B ehind every triumph and heartbreak in the NCAA tournament, there’s a story. The Players’ Tribune presents Tales of Madness, a series of first-person accounts from iconic basketball players recalling their most memorable tournament experiences. In this installment, baseball player Kenny Lofton remembers being a part of Arizona’s first-ever Final Four.
Growing up in East Chicago, Indiana, I was immersed in basketball.
I played baseball as well, but I was in the Hoosier state, so the hardwood often took precedence in terms of glory, accolades and hype. Beyond that, I knew that the only way I was going to have the opportunity to go to college was if I earned a full scholarship, and that was something that basketball afforded me while baseball — which offers mostly partial scholarships — did not. So when I was offered the opportunity to attend the University of Arizona on a basketball scholarship, I jumped at it.
I credit some of my development as a baseball player to my exposure to basketball. In particular, it was the discipline required to play the point guard position that really translated well between sports. In both baseball and basketball, you’ve got to be patient and let the play develop, and you need to be able to identify what’s going to happen before it occurs.
I always knew how to run and jump, but I needed to develop control of those skills. Basketball made me a better baseball player and vice versa. Completing an alley-oop isn’t entirely different from jumping a the fence to rob a home run.
Playing point guard at a high level helped me develop a sixth sense for the way people rotate and move. If a guy isn’t open, there’s a good chance if you wait and anticipate their movement, he’ll be open a few seconds later. Similarly, I used to bunt a lot as a baseball player, and my success doing so was often dependent upon judging where the infielders where before the pitch and where they’d probably move to after it was thrown.
In 1988, I was a backup point guard on the University of Arizona’s first-ever Final Four team. Our success really began and ended with head coach Lute Olson, who would develop a game plan that the whole team would buy into.
But as it turns out, he wasn’t the only great coach on the roster. Steve Kerr was our starting point guard, and even in his youth, he was a very smart and sophisticated basketball player.
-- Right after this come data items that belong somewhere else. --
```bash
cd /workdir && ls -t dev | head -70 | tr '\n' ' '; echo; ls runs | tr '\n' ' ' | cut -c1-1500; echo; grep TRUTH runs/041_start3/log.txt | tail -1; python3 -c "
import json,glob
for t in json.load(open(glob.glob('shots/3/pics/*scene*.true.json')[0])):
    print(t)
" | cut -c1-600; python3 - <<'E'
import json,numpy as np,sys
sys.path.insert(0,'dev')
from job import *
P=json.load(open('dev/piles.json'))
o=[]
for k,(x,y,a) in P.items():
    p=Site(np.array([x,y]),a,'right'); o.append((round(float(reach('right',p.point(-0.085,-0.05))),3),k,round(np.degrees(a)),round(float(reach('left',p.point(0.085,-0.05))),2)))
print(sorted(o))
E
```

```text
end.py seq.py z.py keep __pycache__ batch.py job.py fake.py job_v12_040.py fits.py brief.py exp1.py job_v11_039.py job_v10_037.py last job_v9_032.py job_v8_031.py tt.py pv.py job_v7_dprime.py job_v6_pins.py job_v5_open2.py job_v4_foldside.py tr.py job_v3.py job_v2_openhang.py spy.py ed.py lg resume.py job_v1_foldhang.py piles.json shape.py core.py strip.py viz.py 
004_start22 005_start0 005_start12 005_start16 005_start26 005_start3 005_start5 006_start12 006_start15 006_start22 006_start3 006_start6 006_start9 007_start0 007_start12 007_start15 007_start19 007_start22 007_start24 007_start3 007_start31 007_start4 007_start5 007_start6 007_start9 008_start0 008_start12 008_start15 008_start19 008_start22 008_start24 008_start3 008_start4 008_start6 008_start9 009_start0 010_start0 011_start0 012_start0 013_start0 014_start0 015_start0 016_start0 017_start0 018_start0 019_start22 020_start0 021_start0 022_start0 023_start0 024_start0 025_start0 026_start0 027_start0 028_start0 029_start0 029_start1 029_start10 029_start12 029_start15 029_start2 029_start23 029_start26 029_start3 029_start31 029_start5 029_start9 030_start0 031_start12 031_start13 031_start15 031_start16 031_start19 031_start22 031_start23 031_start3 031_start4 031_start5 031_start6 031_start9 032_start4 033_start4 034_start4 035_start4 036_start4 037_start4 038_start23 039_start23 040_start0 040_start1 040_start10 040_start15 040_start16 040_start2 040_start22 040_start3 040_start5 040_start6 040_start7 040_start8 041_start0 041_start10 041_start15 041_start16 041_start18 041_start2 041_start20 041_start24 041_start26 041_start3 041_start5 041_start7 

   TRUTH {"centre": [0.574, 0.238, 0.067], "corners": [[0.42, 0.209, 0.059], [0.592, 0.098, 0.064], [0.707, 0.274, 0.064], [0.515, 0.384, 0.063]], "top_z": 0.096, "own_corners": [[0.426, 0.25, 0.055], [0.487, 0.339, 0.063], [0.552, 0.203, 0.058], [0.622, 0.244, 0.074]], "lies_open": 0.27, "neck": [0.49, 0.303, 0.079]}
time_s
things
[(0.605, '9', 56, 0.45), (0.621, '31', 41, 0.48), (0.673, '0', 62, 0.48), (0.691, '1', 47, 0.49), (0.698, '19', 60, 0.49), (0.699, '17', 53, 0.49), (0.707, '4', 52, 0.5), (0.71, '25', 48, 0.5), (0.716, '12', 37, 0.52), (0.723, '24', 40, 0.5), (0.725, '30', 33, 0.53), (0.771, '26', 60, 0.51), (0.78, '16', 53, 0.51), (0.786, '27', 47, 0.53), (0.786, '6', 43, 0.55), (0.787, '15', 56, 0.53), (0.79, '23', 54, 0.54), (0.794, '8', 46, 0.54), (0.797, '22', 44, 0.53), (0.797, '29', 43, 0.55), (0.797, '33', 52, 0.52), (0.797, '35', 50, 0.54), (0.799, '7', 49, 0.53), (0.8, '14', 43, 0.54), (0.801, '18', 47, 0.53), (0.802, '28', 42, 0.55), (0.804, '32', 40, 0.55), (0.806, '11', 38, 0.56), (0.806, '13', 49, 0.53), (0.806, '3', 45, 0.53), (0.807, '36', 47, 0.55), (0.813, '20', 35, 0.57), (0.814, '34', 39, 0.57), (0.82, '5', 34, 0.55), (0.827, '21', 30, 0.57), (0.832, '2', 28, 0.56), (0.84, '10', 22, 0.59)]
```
It really felt like we had a coach on the sidelines and a coach on the court during games.
Tom Tolbert was our best post-up guy, and we called him “The Black Hole” because once the ball got down to him in the trenches, it never came out. There was also Anthony Cook at the four, who used his seven-foot wingspan to swat everything. And of course, we also had Sean Elliott, who was labeled a mini Magic Johnson in college because of his ability to shoot and dribble from the small forward position.
I wasn’t a great shooter, but Sean Elliot and Steve Kerr more than made up for that shortcoming. I took a lot of pride in the way I played defense, which, like playing center field, is a skill very reliant on instincts and anticipation. Steve had a firm grip on the starting point guard job, so my role on the team was to bring energy off the bench.
We were a close-knit bunch of guys off the court, and that really transferred over to how we performed during games. We were always hanging out together, grabbing dinner and generally just enjoying the experience. It was a special team.
We had a very dominant regular season. We only lost a couple of games, and I remember the first one was against New Mexico in The Pit. That place was no joke — none of us could even think, much less communicate, because it was so loud. We lost on a last-second shot. It was brutal.
But by the time the tournament came around, we were a fine-tuned machine.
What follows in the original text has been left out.